The lands of the rancho near what is now Scissors Crossing, was used by travelers as a rest stop on the Southern Emigrant Trail to recover from the crossing of the Colorado Desert. From 1857 as a water and rest stop by the San Antonio-San Diego Mail Line.

Later it was San Felipe Station, a major stage stop on the Butterfield Overland Mail, being the headquarters for the Mail Agent in charge of the twelve stage stations between Warner's Ranch and Fort Yuma. San Felipe Station was located 10 miles southeast of Warner's Ranch and 18 miles northeast of Vallecito Station. The station served as a storage depot for up to 48 tons of barley and 36 tons of hay for the desert relay or swing stations. The surrounding meadows were used for replacement stage horses for the other stations to graze and recover before being returned to service. A harness maker, to repair or make new coach harness for the stagecoaches, two coaches and drivers were also stationed there. It also had a cook and a hotel keeper to provide food and beds for the hungry or weary traveler and living quarters for the staff and their families.

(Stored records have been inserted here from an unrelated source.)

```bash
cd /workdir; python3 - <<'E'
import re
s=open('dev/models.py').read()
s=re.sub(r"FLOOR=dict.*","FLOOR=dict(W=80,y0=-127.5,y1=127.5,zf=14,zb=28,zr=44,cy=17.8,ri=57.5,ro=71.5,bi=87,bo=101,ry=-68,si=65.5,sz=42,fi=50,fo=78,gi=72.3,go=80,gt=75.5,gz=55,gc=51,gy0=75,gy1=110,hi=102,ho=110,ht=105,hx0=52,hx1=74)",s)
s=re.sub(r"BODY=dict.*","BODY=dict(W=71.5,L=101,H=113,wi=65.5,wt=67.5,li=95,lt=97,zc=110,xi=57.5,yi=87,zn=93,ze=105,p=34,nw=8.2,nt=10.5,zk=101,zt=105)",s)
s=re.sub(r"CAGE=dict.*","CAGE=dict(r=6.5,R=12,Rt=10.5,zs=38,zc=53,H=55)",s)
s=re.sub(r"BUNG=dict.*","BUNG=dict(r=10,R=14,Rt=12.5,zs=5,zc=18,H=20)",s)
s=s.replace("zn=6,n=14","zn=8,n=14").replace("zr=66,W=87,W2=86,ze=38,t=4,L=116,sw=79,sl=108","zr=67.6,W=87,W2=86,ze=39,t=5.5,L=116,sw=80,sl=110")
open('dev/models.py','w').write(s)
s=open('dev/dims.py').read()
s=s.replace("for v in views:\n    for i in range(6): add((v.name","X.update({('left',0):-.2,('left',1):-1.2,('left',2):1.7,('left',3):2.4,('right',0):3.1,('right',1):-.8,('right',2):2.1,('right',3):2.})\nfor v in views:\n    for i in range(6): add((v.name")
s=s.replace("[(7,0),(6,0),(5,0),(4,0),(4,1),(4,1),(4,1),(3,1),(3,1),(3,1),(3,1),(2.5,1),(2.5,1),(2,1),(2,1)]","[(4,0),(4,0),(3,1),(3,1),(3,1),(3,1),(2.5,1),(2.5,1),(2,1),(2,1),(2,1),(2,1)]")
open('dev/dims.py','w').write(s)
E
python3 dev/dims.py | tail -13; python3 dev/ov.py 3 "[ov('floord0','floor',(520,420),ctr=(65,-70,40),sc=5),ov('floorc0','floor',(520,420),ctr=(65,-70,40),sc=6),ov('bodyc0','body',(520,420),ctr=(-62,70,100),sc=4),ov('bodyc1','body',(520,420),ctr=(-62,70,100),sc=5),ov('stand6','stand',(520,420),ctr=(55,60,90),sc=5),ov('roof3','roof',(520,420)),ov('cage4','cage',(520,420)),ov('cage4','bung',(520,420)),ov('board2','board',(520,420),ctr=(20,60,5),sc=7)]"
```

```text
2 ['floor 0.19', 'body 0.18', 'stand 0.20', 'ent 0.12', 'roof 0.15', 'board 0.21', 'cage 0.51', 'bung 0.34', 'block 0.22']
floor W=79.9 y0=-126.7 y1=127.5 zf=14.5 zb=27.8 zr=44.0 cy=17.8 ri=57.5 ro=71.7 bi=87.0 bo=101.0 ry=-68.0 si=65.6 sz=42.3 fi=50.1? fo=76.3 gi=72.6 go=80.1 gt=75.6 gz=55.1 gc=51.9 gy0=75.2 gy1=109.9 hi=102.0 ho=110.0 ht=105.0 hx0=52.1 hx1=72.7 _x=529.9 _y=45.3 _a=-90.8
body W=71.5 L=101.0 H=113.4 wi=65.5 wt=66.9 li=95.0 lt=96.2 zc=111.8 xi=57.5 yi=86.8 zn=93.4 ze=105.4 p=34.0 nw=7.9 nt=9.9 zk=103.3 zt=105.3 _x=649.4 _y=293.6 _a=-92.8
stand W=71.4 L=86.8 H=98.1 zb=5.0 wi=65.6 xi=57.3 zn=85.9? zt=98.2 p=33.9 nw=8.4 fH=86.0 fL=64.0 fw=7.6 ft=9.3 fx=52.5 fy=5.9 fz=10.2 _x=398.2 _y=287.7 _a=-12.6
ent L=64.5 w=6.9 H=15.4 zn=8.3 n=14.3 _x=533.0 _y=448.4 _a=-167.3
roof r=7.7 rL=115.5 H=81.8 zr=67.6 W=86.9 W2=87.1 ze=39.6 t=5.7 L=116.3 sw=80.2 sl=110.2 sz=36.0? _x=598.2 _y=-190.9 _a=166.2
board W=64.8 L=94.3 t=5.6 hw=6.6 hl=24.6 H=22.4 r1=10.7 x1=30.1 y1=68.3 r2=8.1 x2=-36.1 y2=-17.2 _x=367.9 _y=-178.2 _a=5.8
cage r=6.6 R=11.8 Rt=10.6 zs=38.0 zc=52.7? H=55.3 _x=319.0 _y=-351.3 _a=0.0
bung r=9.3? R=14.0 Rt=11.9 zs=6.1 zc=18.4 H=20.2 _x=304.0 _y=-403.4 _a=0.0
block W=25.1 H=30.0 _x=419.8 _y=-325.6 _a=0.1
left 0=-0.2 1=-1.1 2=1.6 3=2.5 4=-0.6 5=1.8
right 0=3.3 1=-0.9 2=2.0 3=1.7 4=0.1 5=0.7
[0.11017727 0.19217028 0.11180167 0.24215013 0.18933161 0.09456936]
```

From 1861 to 1865 in the American Civil War it was a military outpost of the Union Army called Camp San Filipe, a rest stop on the road between California and Fort Yuma and the Arizona and New Mexico Territories.

After the war, later stage lines from California to Arizona used the station from 1867 to 1877, before the railroad reached Fort Yuma making the stage route obsolete.

The site of the San Felipe Station is located on private property just west and a little north of Scissors Crossing.